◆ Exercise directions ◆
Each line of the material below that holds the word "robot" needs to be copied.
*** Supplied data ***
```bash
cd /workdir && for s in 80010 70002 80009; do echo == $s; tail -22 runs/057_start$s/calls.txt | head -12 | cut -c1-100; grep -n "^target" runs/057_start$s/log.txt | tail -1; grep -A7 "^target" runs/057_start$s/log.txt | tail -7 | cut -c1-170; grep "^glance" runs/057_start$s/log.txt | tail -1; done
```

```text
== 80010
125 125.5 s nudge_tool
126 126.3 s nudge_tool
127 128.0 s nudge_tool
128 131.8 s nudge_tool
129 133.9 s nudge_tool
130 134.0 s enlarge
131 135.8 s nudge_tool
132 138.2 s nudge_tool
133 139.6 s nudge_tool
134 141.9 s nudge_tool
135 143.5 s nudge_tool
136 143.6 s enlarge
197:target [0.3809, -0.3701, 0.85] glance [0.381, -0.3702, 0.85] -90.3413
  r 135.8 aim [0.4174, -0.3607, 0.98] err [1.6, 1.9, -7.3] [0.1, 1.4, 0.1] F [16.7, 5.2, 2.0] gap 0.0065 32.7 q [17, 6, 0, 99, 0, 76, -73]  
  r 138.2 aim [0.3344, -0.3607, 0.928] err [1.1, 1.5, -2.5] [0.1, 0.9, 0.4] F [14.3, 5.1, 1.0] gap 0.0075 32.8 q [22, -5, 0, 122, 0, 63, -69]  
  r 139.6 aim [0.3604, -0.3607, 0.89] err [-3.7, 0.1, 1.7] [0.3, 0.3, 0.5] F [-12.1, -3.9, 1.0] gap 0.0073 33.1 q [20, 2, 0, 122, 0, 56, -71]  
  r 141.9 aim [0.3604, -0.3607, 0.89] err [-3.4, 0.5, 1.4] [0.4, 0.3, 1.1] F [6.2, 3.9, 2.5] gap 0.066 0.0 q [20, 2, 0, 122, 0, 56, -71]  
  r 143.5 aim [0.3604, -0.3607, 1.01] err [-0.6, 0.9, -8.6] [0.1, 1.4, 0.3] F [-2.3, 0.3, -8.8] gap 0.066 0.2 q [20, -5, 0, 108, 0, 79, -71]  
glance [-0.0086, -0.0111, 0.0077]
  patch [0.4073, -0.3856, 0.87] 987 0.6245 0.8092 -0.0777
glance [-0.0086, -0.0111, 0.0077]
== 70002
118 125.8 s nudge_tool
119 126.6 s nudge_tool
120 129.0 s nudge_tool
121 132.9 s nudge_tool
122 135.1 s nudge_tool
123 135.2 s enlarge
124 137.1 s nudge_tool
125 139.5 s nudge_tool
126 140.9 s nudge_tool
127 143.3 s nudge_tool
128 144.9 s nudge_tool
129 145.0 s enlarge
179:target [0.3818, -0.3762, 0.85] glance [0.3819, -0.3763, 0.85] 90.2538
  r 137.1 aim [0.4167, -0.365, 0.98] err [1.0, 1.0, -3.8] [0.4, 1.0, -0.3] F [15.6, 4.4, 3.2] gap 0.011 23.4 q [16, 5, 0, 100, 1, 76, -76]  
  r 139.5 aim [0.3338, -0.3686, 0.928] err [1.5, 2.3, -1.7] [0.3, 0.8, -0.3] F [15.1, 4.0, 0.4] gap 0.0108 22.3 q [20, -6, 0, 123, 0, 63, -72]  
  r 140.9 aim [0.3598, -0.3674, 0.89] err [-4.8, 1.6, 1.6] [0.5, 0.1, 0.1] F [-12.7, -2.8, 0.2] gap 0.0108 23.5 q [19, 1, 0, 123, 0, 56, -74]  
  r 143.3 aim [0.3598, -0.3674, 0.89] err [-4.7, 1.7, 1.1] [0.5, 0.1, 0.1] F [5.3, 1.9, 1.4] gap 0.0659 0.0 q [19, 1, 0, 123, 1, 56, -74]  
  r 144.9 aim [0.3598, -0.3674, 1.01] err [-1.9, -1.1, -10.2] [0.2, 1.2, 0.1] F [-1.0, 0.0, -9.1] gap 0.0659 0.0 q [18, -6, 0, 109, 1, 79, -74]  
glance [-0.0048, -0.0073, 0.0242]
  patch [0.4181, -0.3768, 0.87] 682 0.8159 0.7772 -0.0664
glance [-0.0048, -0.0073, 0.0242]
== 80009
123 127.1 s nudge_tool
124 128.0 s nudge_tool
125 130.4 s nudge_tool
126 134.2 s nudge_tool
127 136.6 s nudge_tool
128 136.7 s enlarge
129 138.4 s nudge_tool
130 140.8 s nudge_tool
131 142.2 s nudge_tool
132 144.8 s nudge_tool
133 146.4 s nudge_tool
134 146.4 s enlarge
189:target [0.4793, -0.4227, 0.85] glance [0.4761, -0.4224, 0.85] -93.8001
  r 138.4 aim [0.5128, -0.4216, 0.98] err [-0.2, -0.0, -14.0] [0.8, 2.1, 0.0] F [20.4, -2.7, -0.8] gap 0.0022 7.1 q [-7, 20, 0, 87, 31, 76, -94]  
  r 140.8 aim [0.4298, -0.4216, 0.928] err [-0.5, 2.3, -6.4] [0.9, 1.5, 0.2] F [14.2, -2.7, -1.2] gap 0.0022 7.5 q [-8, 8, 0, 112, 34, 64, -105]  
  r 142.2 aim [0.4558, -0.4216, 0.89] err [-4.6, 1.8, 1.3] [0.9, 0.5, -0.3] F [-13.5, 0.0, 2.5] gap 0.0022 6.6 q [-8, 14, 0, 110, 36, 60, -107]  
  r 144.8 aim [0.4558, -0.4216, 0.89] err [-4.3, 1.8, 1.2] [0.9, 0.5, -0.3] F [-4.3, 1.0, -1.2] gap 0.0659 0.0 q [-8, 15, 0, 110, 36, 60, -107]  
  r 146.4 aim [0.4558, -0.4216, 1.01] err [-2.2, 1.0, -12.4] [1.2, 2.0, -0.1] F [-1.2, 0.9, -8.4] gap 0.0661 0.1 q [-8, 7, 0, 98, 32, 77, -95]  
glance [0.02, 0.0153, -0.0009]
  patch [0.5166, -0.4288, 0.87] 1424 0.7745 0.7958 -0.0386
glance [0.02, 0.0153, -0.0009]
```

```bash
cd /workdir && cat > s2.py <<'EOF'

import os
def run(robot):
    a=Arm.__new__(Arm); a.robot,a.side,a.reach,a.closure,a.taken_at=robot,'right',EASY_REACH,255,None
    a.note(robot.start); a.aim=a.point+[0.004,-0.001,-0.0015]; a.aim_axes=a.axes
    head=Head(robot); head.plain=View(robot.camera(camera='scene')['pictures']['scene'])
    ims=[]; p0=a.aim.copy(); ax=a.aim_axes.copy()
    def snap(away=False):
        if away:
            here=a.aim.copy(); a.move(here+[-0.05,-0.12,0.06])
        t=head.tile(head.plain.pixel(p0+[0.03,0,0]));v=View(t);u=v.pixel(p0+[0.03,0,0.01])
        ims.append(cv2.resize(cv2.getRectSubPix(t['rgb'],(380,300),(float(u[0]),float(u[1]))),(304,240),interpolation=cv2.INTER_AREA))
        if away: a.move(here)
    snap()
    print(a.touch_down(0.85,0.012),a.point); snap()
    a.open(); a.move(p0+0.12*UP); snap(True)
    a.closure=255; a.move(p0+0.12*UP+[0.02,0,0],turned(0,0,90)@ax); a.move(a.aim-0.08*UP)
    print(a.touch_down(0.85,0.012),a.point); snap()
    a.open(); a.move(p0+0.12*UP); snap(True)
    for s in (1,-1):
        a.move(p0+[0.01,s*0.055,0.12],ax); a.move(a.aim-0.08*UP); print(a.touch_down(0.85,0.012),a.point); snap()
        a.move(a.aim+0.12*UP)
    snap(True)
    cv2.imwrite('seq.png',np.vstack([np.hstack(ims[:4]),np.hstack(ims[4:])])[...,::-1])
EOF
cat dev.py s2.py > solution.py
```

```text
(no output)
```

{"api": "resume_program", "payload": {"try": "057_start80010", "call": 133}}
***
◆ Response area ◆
def run(robot):
    a=Arm.__new__(Arm); a.robot,a.side,a.reach,a.closure,a.taken_at=robot,'right',EASY_REACH,255,None
    a.note(robot.start); a.aim=a.point+[0.004,-0.001,-0.0015]; a.aim_axes=a.axes
    head=Head(robot); head.plain=View(robot.camera(camera='scene')['pictures']['scene'])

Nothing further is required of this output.